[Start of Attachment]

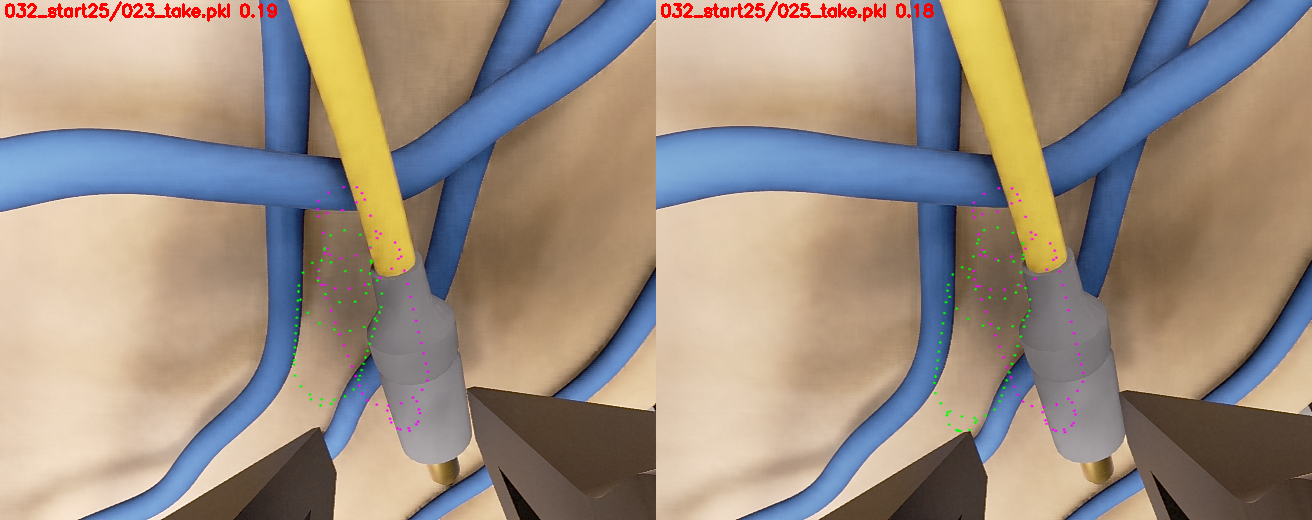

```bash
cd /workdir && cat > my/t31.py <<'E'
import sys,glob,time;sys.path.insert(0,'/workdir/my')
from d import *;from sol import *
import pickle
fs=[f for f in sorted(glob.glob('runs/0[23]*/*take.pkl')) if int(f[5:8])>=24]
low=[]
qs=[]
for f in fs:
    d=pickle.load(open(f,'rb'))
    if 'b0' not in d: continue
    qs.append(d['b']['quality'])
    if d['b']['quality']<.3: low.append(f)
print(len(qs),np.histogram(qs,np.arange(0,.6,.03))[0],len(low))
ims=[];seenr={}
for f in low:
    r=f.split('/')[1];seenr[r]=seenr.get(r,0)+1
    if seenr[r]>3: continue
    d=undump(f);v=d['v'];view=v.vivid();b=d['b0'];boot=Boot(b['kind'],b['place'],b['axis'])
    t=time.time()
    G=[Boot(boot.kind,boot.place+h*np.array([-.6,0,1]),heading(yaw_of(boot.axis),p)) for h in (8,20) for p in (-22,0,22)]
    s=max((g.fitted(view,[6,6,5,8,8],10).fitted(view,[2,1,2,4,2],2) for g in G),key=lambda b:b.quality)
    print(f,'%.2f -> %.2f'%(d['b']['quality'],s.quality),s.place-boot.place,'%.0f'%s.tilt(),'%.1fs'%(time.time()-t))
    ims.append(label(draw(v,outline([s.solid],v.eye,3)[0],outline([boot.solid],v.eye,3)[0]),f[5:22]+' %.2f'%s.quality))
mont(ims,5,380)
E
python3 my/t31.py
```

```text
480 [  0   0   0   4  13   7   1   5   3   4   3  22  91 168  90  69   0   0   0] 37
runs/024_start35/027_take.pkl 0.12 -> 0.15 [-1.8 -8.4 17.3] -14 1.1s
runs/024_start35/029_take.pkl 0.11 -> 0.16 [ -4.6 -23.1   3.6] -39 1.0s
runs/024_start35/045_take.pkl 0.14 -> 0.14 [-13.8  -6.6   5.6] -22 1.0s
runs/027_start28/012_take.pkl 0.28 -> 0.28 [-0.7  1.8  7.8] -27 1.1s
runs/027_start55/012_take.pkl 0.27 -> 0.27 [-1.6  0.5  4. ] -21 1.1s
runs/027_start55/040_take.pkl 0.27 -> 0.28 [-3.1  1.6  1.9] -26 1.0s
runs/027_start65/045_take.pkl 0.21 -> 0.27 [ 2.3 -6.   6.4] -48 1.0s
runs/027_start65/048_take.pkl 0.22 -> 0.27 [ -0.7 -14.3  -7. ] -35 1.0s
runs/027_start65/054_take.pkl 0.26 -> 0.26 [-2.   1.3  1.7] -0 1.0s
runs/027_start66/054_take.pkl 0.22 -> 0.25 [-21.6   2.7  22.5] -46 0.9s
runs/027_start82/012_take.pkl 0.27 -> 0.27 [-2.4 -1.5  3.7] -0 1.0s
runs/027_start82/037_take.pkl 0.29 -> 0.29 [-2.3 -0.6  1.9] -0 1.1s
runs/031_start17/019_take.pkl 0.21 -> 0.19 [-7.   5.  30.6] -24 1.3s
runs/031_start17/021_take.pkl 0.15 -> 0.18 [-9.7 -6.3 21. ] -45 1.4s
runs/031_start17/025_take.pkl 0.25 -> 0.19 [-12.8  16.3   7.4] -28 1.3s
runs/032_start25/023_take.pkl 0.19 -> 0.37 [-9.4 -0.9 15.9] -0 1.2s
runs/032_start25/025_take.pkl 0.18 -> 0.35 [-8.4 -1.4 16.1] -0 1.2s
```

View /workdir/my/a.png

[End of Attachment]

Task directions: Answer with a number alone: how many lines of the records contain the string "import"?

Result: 3